The source term of I and Cs discharged in early phase of the Fukushima Dai-ichi Nuclear Power Plant (FNPP1) accident was estimated by combining environmental data with atmospheric dispersion simulations of a computer-based nuclear emergency response system, WSPEEDI-II. Major releases were estimated when air dose rates increased after the hydrogen explosion at Unit 1 during the afternoon on 12 March and during the midnight on 14 March. The high-concentration plumes discharged during these periods caused large deposition to the northwest and south-southwest directions of FNPP1, respectively. The increases of air dose rates observed at the monitoring posts were overall reproduced by WSPEEDI-II using estimated release rates. The simulation indicated that air dose rates significantly increased in the south-southwest region of FNPP1 by dry deposition of the high-concentration plume discharged from the midnight on 14 March to the morning on 15 March.

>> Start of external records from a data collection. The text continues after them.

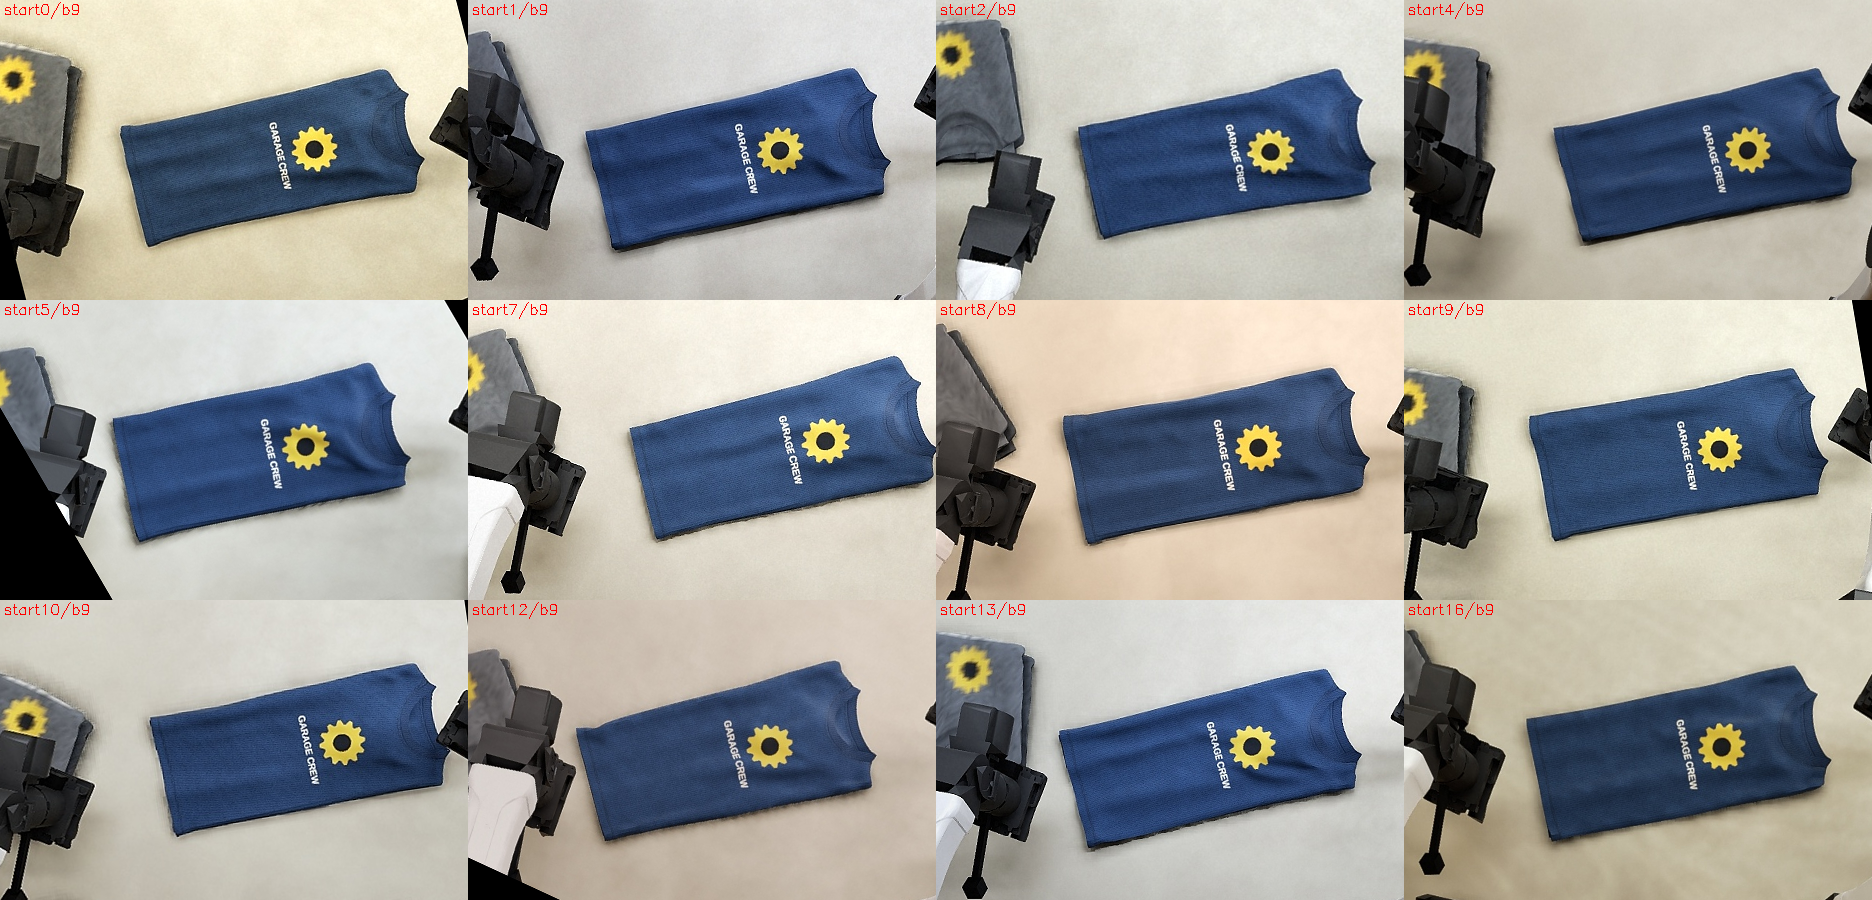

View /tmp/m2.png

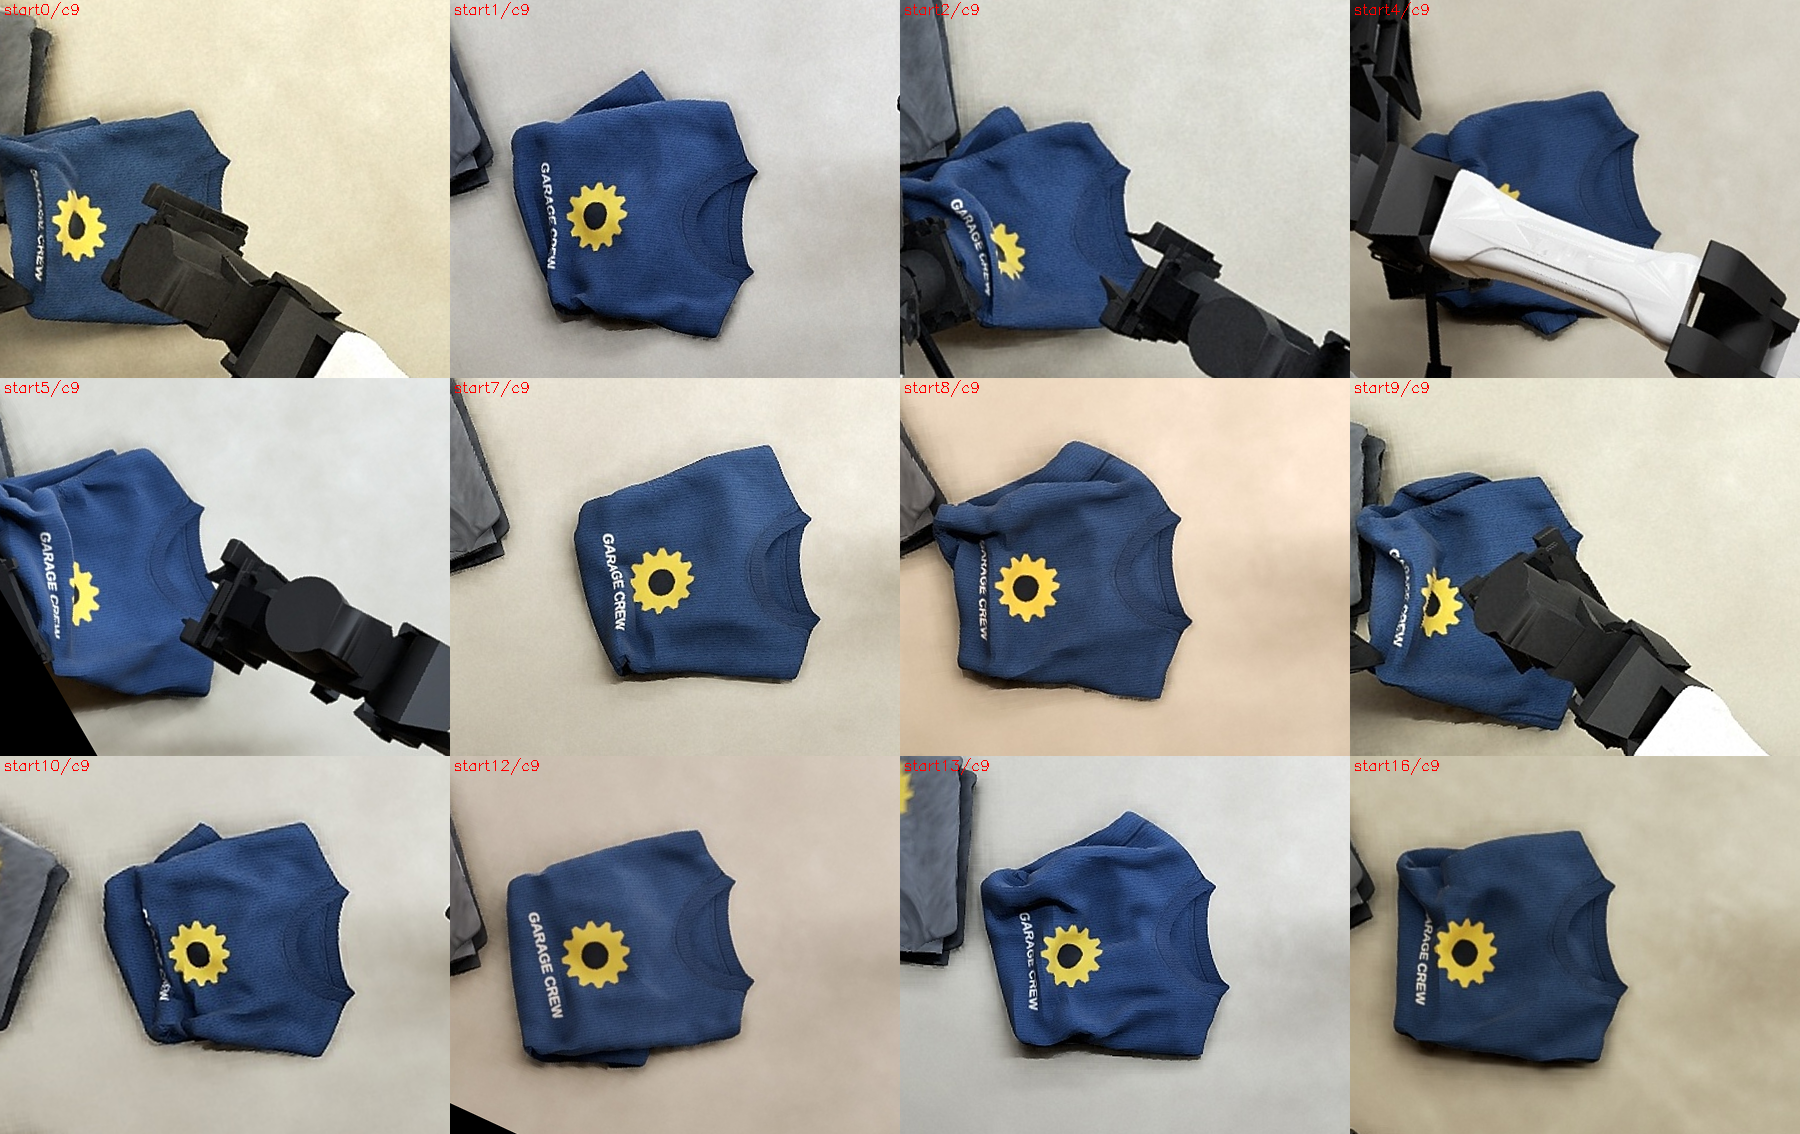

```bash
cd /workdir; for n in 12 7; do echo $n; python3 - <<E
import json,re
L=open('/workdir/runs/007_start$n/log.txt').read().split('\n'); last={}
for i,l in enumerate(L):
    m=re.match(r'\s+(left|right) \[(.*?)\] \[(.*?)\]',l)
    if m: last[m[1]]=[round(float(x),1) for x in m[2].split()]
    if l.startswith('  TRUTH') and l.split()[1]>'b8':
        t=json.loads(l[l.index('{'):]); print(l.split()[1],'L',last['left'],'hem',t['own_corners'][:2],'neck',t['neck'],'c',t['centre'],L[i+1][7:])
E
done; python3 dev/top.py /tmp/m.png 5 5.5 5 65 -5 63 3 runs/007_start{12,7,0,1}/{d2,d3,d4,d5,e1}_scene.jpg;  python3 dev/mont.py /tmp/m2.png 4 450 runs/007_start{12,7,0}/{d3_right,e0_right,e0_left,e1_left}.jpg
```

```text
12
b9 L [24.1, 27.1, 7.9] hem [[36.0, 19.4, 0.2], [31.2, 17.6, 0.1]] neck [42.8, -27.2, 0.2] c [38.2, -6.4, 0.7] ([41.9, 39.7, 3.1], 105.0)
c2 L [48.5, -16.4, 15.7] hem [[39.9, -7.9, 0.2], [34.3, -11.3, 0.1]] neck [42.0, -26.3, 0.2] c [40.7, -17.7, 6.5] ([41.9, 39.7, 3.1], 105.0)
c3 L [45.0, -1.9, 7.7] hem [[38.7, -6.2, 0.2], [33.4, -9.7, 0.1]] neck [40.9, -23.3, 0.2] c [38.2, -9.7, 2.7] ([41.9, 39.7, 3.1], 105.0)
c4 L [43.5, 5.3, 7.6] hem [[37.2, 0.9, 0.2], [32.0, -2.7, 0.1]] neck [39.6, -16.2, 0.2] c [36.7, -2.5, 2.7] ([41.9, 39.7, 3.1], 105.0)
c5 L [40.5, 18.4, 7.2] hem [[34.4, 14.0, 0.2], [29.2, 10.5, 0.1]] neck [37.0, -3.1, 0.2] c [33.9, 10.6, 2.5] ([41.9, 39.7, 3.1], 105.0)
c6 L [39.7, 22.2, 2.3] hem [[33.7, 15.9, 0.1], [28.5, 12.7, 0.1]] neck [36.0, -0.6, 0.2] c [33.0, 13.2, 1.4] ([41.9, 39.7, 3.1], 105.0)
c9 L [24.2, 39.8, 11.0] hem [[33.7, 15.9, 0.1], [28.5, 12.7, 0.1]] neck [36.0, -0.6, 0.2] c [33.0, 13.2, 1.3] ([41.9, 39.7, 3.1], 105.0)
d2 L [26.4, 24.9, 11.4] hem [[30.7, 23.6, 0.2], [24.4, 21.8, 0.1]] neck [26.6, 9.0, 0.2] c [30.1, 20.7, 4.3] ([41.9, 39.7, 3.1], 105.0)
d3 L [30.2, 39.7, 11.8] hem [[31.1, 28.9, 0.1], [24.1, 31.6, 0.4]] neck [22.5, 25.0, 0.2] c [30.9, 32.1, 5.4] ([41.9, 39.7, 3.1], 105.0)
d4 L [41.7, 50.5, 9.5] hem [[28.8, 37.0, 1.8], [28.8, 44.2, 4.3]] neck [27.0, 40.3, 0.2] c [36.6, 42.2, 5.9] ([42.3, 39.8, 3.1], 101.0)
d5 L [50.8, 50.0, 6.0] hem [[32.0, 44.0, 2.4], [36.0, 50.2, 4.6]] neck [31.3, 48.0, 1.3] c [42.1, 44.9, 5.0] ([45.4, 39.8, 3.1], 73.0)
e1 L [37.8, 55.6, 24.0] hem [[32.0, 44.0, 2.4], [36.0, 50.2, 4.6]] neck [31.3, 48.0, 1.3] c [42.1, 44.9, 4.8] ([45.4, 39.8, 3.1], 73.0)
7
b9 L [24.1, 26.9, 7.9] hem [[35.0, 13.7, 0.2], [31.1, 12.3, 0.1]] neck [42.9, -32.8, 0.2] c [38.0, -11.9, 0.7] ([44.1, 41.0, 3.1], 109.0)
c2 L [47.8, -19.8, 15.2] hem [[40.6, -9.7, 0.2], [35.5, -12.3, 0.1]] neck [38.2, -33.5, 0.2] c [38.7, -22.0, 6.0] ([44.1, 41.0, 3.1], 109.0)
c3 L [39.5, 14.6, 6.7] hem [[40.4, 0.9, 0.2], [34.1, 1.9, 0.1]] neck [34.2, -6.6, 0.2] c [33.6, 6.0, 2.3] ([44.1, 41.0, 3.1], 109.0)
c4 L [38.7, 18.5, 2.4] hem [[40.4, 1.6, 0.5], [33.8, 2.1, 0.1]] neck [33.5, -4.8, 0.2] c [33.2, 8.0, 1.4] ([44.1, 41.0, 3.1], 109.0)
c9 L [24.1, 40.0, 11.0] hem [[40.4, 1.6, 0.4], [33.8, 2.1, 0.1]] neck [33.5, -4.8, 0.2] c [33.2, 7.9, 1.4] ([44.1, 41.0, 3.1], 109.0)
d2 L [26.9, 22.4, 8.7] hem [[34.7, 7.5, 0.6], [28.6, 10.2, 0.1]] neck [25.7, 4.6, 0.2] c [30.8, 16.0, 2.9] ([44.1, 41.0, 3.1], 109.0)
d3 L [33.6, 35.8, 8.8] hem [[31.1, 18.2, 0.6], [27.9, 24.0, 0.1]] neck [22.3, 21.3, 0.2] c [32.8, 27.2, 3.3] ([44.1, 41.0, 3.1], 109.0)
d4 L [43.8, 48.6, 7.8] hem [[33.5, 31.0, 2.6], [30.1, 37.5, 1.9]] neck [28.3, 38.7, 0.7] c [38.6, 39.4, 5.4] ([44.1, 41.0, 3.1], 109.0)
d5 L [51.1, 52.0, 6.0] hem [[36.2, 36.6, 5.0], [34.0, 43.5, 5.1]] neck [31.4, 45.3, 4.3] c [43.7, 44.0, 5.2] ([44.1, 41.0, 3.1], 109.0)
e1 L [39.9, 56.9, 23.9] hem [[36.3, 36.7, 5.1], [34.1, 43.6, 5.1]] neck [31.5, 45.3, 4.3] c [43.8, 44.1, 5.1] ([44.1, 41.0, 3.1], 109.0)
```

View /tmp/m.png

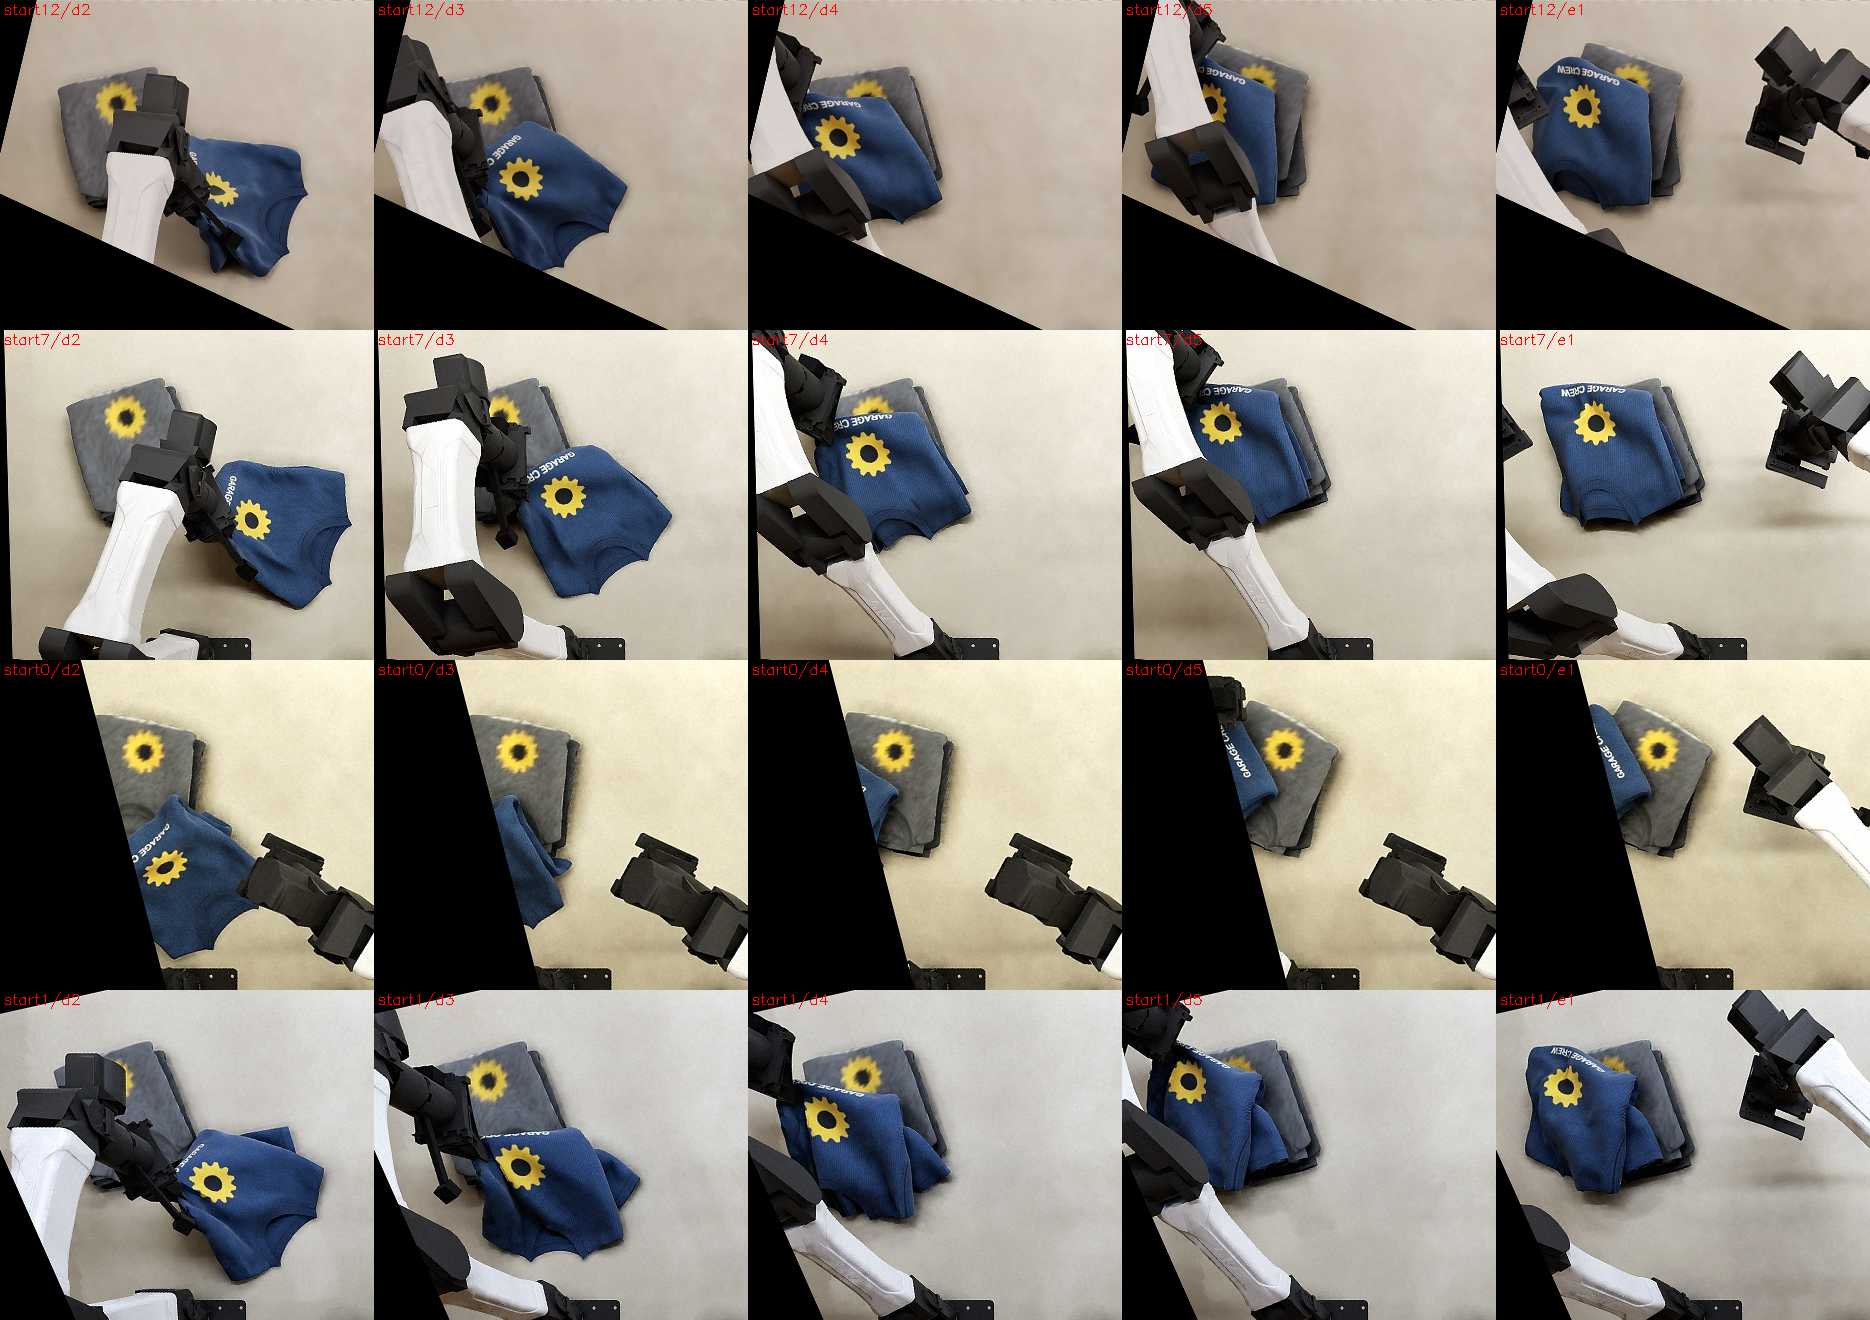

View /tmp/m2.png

Application of numerical simulation to predict the environmental transport of radioactive materials discharged from Fukushima Daiichi Nuclear Power Plant due to accident

Nagai, Haruyasu; Chino, Masamichi; Terada, Hiroaki; Katata, Genki; Nakayama, Hiromasa; Ota, Masakazu

Proceedings of International Symposium on Disaster Simulation & Structural Safety in the Next Generation (DS '11), p.369 - 374, 2011/09

http://www.u-hyogo.ac.jp/sim/events/ds11/shortsummary/DS-058.pdf

In order to assess the radiological dose to the public resulting from the Fukushima Daiichi Nuclear Power Plant accident, the spatial and temporal distribution of radioactive materials in the environment have been and are planning to be analyzed by SPEEDI, WSPEEDI-II, and the numerical simulation system for material transport in the atmospheric, terrestrial, and oceanic environments, SPEEDI-MP. As the first step, the source term of radioactive materials discharged into the atmosphere has been estimated by coupling environmental monitoring data with atmospheric dispersion simulations by SPEEDI and WSPEEDI-II. As the next step, detailed analysis on the local dispersion around the plant by using WSPEEDI-II revealed the mechanism for the formation of high dose rate zone around north-west direction from the plant. Then, we are planning to apply SPEEDI-MP to provide more information on the distribution of radioactive materials in the whole environment.